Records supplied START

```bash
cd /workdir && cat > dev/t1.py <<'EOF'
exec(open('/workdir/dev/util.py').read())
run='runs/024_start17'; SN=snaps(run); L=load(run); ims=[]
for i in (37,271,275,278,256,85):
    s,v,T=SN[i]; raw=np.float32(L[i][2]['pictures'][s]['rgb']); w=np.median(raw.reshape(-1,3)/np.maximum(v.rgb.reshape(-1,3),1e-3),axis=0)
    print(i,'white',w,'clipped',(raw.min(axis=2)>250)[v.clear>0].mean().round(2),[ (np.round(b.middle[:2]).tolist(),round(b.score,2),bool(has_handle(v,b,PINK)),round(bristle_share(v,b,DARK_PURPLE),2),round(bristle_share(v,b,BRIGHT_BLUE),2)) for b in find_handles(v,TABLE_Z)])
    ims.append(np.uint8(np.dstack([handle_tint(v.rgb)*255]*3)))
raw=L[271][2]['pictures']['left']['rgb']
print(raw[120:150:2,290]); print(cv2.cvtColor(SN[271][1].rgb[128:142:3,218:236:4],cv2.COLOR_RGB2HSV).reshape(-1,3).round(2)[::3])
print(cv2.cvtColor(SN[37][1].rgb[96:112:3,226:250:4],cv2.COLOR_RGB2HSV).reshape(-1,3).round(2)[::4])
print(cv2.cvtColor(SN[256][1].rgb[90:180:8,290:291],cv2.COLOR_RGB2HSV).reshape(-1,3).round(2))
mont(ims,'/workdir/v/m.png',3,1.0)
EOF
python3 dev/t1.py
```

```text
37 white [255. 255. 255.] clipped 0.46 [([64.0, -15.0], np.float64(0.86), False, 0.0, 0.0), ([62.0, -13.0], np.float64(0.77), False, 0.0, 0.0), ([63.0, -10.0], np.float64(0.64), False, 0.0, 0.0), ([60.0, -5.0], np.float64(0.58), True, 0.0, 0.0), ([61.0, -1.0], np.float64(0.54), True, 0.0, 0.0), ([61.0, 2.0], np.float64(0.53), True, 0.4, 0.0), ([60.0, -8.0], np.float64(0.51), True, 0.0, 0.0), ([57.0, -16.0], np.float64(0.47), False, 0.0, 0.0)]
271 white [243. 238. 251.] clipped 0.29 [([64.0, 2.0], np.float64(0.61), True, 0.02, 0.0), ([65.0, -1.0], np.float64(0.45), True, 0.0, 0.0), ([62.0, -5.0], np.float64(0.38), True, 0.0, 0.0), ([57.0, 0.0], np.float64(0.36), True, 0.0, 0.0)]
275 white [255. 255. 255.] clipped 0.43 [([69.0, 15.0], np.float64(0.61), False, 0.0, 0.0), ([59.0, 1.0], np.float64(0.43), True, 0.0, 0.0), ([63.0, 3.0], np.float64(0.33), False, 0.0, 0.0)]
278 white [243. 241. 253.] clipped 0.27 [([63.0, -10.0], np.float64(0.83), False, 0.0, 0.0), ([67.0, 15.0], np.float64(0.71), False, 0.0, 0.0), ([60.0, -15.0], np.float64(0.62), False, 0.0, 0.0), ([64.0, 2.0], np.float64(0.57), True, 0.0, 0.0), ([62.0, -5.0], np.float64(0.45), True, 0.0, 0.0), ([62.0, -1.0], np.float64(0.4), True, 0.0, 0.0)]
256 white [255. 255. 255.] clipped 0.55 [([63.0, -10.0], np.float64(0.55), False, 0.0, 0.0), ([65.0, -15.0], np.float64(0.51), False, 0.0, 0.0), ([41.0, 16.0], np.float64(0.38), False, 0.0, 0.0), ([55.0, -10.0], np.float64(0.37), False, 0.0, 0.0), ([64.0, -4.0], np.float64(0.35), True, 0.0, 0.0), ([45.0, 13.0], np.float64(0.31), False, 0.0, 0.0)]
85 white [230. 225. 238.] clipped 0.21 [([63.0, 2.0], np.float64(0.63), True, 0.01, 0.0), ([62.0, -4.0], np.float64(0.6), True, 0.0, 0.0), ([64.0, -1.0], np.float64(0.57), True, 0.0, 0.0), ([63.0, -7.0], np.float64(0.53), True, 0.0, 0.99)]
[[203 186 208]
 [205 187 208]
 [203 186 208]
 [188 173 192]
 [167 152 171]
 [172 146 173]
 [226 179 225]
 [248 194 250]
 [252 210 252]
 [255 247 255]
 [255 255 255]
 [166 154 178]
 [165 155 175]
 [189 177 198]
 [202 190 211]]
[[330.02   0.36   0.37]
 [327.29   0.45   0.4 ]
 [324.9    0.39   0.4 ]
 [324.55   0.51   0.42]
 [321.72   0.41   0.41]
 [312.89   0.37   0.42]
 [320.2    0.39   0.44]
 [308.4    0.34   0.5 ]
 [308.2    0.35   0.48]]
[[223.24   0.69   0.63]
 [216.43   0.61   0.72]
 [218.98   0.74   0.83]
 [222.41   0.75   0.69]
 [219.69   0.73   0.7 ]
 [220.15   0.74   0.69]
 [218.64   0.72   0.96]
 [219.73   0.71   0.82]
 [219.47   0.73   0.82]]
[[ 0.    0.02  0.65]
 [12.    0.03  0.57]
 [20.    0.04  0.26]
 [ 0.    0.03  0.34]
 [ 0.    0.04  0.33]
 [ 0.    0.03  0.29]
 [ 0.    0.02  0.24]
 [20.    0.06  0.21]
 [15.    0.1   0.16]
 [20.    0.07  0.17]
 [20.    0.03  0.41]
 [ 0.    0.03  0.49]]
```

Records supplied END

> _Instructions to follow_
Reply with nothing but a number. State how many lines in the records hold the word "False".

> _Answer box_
4